Stability of Brain Graph Measures published in Sci. Rep.

Stability of graph theoretical
measures in structural brain
networks in Alzheimer’s disease

Stability of graph theoretical measures in structural brain networks in Alzheimer’s disease
Gustav Mårtensson, Joana B. Pereira, Patrizia Mecocci, Bruno Vellas, Magda Tsolaki, Iwona Kłoszewska, Hilkka Soininen, Simon Lovestone, Andrew Simmons, Giovanni Volpe & Eric Westman
Scientific Reports 8, 11592 (2018)
DOI: 10.1038/s41598-018-29927-0

Graph analysis has become a popular approach to study structural brain networks in neurodegenerative disorders such as Alzheimer’s disease (AD). However, reported results across similar studies are often not consistent. In this paper we investigated the stability of the graph analysis measures clustering, path length, global efficiency and transitivity in a cohort of AD (N = 293) and control subjects (N = 293). More specifically, we studied the effect that group size and composition, choice of neuroanatomical atlas, and choice of cortical measure (thickness or volume) have on binary and weighted network properties and relate them to the magnitude of the differences between groups of AD and control subjects. Our results showed that specific group composition heavily influenced the network properties, particularly for groups with less than 150 subjects. Weighted measures generally required fewer subjects to stabilize and all assessed measures showed robust significant differences, consistent across atlases and cortical measures. However, all these measures were driven by the average correlation strength, which implies a limitation of capturing more complex features in weighted networks. In binary graphs, significant differences were only found in the global efficiency and transitivity measures when using cortical thickness measures to define edges. The findings were consistent across the two atlases, but no differences were found when using cortical volumes. Our findings merits future investigations of weighted brain networks and suggest that cortical thickness measures should be preferred in future AD studies if using binary networks. Further, studying cortical networks in small cohorts should be complemented by analyzing smaller, subsampled groups to reduce the risk that findings are spurious.

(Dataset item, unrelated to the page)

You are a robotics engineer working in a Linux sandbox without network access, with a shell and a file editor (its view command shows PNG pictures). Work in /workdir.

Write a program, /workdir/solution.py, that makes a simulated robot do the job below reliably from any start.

Disrupted Network Topology in Alzheimer published in Cerebral Cortex

Disrupted Network Topology in Patients with Stable and Progressive Mild Cognitive Impairment and Alzheimer’s Disease

Disrupted Network Topology in Patients with Stable and Progressive Mild Cognitive Impairment and Alzheimer’s Disease
Joana B. Pereira, Mite Mijalkov, Ehsan Kakaei, Patricia Mecocci, Bruno Vellas, Magda Tsolaki, Iwona Kłoszewska, Hilka Soininen, Christian Spenger, Simmon Lovestone, Andrew Simmons, Lars-Olof Wahlund, Giovanni Volpe & Eric Westman, AddNeuroMed consortium, for the Alzheimer’s Disease Neuroimaging Initiative
Cerebral Cortex 26(8), 3476—3493 (2016)
DOI: 10.1093/cercor/bhw128

Recent findings suggest that Alzheimer’s disease (AD) is a disconnection syndrome characterized by abnormalities in large- scale networks. However, the alterations that occur in network topology during the prodromal stages of AD, particularly in patients with stable mild cognitive impairment (MCI) and those that show a slow or faster progression to dementia, are still poorly understood. In this study, we used graph theory to assess the organization of structural MRI networks in stable MCI (sMCI) subjects, late MCI converters (lMCIc), early MCI converters (eMCIc), and AD patients from 2 large multicenter cohorts: ADNI and AddNeuroMed. Our findings showed an abnormal global network organization in all patient groups, as reflected by an increased path length, reduced transitivity, and increased modularity compared with controls. In addition, lMCIc, eMCIc, and AD patients showed a decreased path length and mean clustering compared with the sMCI group. At the local level, there were nodal clustering decreases mostly in AD patients, while the nodal closeness centrality detected abnormalities across all patient groups, showing overlapping changes in the hippocampi and amygdala and nonoverlapping changes in parietal, entorhinal, and orbitofrontal regions. These findings suggest that the prodromal and clinical stages of AD are associated with an abnormal network topology.